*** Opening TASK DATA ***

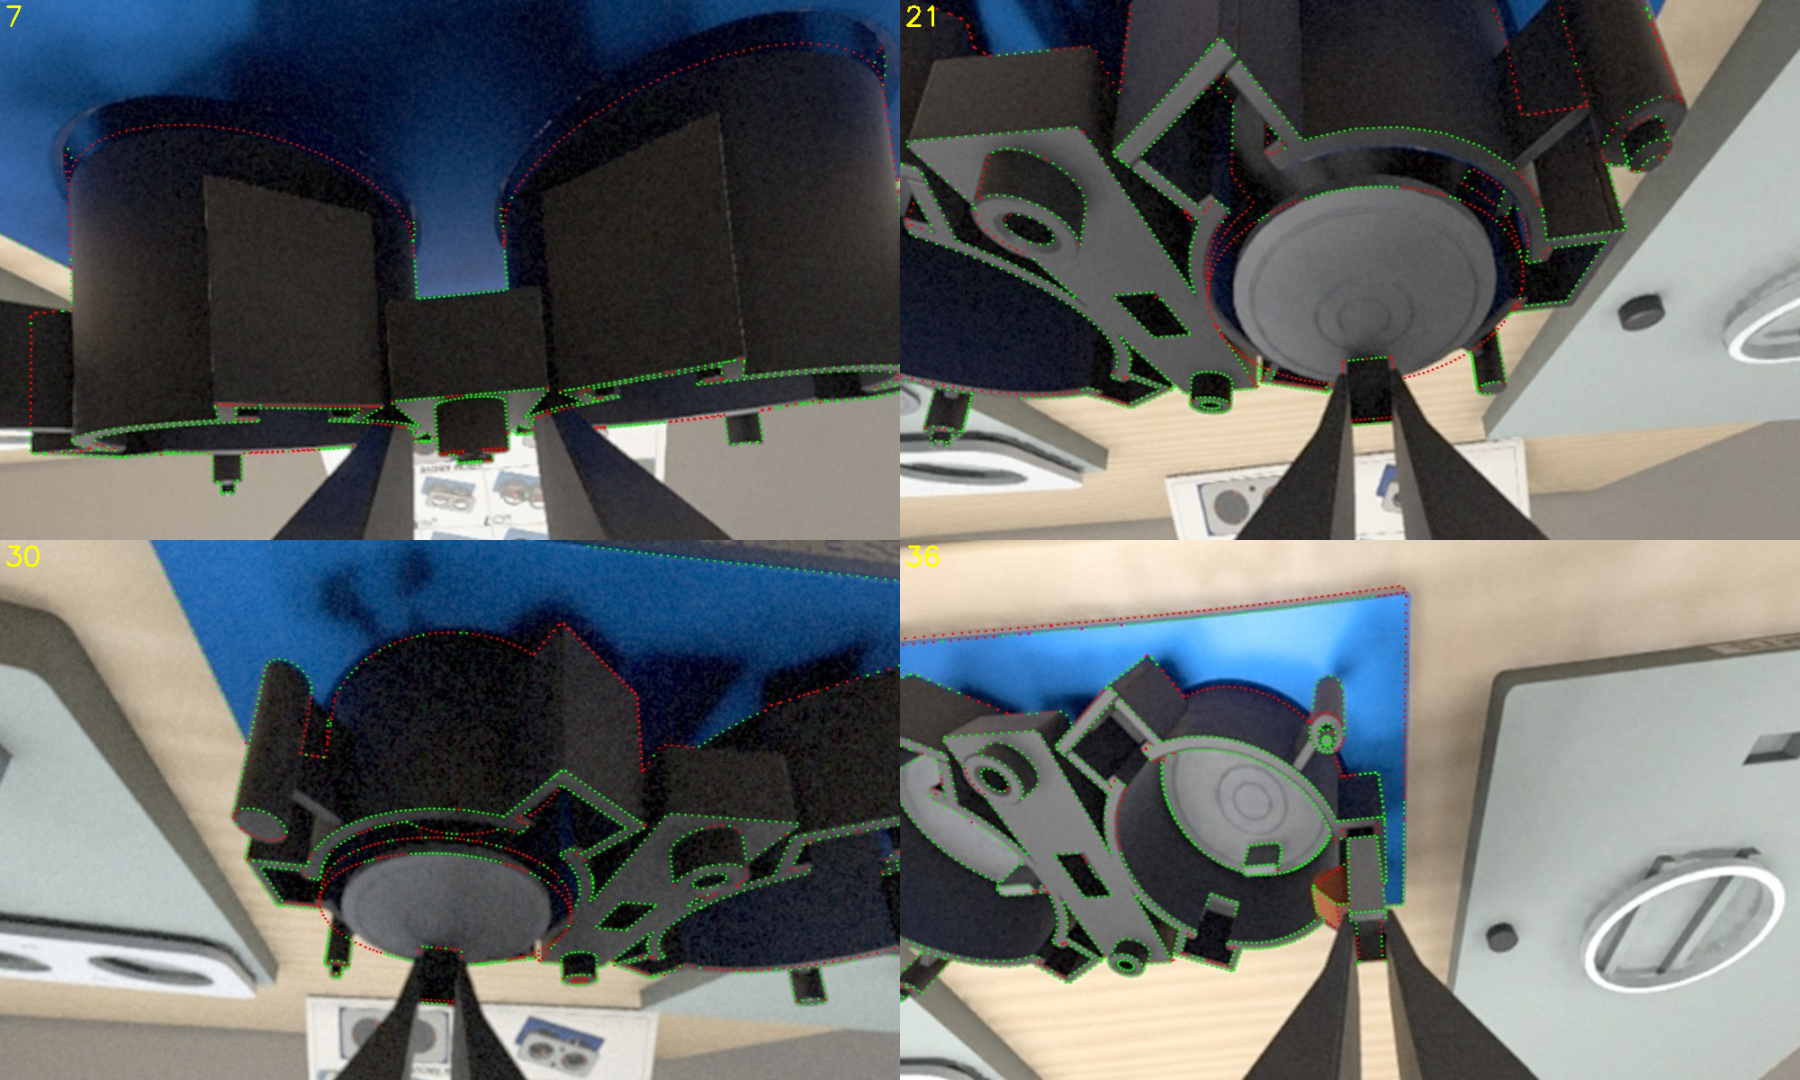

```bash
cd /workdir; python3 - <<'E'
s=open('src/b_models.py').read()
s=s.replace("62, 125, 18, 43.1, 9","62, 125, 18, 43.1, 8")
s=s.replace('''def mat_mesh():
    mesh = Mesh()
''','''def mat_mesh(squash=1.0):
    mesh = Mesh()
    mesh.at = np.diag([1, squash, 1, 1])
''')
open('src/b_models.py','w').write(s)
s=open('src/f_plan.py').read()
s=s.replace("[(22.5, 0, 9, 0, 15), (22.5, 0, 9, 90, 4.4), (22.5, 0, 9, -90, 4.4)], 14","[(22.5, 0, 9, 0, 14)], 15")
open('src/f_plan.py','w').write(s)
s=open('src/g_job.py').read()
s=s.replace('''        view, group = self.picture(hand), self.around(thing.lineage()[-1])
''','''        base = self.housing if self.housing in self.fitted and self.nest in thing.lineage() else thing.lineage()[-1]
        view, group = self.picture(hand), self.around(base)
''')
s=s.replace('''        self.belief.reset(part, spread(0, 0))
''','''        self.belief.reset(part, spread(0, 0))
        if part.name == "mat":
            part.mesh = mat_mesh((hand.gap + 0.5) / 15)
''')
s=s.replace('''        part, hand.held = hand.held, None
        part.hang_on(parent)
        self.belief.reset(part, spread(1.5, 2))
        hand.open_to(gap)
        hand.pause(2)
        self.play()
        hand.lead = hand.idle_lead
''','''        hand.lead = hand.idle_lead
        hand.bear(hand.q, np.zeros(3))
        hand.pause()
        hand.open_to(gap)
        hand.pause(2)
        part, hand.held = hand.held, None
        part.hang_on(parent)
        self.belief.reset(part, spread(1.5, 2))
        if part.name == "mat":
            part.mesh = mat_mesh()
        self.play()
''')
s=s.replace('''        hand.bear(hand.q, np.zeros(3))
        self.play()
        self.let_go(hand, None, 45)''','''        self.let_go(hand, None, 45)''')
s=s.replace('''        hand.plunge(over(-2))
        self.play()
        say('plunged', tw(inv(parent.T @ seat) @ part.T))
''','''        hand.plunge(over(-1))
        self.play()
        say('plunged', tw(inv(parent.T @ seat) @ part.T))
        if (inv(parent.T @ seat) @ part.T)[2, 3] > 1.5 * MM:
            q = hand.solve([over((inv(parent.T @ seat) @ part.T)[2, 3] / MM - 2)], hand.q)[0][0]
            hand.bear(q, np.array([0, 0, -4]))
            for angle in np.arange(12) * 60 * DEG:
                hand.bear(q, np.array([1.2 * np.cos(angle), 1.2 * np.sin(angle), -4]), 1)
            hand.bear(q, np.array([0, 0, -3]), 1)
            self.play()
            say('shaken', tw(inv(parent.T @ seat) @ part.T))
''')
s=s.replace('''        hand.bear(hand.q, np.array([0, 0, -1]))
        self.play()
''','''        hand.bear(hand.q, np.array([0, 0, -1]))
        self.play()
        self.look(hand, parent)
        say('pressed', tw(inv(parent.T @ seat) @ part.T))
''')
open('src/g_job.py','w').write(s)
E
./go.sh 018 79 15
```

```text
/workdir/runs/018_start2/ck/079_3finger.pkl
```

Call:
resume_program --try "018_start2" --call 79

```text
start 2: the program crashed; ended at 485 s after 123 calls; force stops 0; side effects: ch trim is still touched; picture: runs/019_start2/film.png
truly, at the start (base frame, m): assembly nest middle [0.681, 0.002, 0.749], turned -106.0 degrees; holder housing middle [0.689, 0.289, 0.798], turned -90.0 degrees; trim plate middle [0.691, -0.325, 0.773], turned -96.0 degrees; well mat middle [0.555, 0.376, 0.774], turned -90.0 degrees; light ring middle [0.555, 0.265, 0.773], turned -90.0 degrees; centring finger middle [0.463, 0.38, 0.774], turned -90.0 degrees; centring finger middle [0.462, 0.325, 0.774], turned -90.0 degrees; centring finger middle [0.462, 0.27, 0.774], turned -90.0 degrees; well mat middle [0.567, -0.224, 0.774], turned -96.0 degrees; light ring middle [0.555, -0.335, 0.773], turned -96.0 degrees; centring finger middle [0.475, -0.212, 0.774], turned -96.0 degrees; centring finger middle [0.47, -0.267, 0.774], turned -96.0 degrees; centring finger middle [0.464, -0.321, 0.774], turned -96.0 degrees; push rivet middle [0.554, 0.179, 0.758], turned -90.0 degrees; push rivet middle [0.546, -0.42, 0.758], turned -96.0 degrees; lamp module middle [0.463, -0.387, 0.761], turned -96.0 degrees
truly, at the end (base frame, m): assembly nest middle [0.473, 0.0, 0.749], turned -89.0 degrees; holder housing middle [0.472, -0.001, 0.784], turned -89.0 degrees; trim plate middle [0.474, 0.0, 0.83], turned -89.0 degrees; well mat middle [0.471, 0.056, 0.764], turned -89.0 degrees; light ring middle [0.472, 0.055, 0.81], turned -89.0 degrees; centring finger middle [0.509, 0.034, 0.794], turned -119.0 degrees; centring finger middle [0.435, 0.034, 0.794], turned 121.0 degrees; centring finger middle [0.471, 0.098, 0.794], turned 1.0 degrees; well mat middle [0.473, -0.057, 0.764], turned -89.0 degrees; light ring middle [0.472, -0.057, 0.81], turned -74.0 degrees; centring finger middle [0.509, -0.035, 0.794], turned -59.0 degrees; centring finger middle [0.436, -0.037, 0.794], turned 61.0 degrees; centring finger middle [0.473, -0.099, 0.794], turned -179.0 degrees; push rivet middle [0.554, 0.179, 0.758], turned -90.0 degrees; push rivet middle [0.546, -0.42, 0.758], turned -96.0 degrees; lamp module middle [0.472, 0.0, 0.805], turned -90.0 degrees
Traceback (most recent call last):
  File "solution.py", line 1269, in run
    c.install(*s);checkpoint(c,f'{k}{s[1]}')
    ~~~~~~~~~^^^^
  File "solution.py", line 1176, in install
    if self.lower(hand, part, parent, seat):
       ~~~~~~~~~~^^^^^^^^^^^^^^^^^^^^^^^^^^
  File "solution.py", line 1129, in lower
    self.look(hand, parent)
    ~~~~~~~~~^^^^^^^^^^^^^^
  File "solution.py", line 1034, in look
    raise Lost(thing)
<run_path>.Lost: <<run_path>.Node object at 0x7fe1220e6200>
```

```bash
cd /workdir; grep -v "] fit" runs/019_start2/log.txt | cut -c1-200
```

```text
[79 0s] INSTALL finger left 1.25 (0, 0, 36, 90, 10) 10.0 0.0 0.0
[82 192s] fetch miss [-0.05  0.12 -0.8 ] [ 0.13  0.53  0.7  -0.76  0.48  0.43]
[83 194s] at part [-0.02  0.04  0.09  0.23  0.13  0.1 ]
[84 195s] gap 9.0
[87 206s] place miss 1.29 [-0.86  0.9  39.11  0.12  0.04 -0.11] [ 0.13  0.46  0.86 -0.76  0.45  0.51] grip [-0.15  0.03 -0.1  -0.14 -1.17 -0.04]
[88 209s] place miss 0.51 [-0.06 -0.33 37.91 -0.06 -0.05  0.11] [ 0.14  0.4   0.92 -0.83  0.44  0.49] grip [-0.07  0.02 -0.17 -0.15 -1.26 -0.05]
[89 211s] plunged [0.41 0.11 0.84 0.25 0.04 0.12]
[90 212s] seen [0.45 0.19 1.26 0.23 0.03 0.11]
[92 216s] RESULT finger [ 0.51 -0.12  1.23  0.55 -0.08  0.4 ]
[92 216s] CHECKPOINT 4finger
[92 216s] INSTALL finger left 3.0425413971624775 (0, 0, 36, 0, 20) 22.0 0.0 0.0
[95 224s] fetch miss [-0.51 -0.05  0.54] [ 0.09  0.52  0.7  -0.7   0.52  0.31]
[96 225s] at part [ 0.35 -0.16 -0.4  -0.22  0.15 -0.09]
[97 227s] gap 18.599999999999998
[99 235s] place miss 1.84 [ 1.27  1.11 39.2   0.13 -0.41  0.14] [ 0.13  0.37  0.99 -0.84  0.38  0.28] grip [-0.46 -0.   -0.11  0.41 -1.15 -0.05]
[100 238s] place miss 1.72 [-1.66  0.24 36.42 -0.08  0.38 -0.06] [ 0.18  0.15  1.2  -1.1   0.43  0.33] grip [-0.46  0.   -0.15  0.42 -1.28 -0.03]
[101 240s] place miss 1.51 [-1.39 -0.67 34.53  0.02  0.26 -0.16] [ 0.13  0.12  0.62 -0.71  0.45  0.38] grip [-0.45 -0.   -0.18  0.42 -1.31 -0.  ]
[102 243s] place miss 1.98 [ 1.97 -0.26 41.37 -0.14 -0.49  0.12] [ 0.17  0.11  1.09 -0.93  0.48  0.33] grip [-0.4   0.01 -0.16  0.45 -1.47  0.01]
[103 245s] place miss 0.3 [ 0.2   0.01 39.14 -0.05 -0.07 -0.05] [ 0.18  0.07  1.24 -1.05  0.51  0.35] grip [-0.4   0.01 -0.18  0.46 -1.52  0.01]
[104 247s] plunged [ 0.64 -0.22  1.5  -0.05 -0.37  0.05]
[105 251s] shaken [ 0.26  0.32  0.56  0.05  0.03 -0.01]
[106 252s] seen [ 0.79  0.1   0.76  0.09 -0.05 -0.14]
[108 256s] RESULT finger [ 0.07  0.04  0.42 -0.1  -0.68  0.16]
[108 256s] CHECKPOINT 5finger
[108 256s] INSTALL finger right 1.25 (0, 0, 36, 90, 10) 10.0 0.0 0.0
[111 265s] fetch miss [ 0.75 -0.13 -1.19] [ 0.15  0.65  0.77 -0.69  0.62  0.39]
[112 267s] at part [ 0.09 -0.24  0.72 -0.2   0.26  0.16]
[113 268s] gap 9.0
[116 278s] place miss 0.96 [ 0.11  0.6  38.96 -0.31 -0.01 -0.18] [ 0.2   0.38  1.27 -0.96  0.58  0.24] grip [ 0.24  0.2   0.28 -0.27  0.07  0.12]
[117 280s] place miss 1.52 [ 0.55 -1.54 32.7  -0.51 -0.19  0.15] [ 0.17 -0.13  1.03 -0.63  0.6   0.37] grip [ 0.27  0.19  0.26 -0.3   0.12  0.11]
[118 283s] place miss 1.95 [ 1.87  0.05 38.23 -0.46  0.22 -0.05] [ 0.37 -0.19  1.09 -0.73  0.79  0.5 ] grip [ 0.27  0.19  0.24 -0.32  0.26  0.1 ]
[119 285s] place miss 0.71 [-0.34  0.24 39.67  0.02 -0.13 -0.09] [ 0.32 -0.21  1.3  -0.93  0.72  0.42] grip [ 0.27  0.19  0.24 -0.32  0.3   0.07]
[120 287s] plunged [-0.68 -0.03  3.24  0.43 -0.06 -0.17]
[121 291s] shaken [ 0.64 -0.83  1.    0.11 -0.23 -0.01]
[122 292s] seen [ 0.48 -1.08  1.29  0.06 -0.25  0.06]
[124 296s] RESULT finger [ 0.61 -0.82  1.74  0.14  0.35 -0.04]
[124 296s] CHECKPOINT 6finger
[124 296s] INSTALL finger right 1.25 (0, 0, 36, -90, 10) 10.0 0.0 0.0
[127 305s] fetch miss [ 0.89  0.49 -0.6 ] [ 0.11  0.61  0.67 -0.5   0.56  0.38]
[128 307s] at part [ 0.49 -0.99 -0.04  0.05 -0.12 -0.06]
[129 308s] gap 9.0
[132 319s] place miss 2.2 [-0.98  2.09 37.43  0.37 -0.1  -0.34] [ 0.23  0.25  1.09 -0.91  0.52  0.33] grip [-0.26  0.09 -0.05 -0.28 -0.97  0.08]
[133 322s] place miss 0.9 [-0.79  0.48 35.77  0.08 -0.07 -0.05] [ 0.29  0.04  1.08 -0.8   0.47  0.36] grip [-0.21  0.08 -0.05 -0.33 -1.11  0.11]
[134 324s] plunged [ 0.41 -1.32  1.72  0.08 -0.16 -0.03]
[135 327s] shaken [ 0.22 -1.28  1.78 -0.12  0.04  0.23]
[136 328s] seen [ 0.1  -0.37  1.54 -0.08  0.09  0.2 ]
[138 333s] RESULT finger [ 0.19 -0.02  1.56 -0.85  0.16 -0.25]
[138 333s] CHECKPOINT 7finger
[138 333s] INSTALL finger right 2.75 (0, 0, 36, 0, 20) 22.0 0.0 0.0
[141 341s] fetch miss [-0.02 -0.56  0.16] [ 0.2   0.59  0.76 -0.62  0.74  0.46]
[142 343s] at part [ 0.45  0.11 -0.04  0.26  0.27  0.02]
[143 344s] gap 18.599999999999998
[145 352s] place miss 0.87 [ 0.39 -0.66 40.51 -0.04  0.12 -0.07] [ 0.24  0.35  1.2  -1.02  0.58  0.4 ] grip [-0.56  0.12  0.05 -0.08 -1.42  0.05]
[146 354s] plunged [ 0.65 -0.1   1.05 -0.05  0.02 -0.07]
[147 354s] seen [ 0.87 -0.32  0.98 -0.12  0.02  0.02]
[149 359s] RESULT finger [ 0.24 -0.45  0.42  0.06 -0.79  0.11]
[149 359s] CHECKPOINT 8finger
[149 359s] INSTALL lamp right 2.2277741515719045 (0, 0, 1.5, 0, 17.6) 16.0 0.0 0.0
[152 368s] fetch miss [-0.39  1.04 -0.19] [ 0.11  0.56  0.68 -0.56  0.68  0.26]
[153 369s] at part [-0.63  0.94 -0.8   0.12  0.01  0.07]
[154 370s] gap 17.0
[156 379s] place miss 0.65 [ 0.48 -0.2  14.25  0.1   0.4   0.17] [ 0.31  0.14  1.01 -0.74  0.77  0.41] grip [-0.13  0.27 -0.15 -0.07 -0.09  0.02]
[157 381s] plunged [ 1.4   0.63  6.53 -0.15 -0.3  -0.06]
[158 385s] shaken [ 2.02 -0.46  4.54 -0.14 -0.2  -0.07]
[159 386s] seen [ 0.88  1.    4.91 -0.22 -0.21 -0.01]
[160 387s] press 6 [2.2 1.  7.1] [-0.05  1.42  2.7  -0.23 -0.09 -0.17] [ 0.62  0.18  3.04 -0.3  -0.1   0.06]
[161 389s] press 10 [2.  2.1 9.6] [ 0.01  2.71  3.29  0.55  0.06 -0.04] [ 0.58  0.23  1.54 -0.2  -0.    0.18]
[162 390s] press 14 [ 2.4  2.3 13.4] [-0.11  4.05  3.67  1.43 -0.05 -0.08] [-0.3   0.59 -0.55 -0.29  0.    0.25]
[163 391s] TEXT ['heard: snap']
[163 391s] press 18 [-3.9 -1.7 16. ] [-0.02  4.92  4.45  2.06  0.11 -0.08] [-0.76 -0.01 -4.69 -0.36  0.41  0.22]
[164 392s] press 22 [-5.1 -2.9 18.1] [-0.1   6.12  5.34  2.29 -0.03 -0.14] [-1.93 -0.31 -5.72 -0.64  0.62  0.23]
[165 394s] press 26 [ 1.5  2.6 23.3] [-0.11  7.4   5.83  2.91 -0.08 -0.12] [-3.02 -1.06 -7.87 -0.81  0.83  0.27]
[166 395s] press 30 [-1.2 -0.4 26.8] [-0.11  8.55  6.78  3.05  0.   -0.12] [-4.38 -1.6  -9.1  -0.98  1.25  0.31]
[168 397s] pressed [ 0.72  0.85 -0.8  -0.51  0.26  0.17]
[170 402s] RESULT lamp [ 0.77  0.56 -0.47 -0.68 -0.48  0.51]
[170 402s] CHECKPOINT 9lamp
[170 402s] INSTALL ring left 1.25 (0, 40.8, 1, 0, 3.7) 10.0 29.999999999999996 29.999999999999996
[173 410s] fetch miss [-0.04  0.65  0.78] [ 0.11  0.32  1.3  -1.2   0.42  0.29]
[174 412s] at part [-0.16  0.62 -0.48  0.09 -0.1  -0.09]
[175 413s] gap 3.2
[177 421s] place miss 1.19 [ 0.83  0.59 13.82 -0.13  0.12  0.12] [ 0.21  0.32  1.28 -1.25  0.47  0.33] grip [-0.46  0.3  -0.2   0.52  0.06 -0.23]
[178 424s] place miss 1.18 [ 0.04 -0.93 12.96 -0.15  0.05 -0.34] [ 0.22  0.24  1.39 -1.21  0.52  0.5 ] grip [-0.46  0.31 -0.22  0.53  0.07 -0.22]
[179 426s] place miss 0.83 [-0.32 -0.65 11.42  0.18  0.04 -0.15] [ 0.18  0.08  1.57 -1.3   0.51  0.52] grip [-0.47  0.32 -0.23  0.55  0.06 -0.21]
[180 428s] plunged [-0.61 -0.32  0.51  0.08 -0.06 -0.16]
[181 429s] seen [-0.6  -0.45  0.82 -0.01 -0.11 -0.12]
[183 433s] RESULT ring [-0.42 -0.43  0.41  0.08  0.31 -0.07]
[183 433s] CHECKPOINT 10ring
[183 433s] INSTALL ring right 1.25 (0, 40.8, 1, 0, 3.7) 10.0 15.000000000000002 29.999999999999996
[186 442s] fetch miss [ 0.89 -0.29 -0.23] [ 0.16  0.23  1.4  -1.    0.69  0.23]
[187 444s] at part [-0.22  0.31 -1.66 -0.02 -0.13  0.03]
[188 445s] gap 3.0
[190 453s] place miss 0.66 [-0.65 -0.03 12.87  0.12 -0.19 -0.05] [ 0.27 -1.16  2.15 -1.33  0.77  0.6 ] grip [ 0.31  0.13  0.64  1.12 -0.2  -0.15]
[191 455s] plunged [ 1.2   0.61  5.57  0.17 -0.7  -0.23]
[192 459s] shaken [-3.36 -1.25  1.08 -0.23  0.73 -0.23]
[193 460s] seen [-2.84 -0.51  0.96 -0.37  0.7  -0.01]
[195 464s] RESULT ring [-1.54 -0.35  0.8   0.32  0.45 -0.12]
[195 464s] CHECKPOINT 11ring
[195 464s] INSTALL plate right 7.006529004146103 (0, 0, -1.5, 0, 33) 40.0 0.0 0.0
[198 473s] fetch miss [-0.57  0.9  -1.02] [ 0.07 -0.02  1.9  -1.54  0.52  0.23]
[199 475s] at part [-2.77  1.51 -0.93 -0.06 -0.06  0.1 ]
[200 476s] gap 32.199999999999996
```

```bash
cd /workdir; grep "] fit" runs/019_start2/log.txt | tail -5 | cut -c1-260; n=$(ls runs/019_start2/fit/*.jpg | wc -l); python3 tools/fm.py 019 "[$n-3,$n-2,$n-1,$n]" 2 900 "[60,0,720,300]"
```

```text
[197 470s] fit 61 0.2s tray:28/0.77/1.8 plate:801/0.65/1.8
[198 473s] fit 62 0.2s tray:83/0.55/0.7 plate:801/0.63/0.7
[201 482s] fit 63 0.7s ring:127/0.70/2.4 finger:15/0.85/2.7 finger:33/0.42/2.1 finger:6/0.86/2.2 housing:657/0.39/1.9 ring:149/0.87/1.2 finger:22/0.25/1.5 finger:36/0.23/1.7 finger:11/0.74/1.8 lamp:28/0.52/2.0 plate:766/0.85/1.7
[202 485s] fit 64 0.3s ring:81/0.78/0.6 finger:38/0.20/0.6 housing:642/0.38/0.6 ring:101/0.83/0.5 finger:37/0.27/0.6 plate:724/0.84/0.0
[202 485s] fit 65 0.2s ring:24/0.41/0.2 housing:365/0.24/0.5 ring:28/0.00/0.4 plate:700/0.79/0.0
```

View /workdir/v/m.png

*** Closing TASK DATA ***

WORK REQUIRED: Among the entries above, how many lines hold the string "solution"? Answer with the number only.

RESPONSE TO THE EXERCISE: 4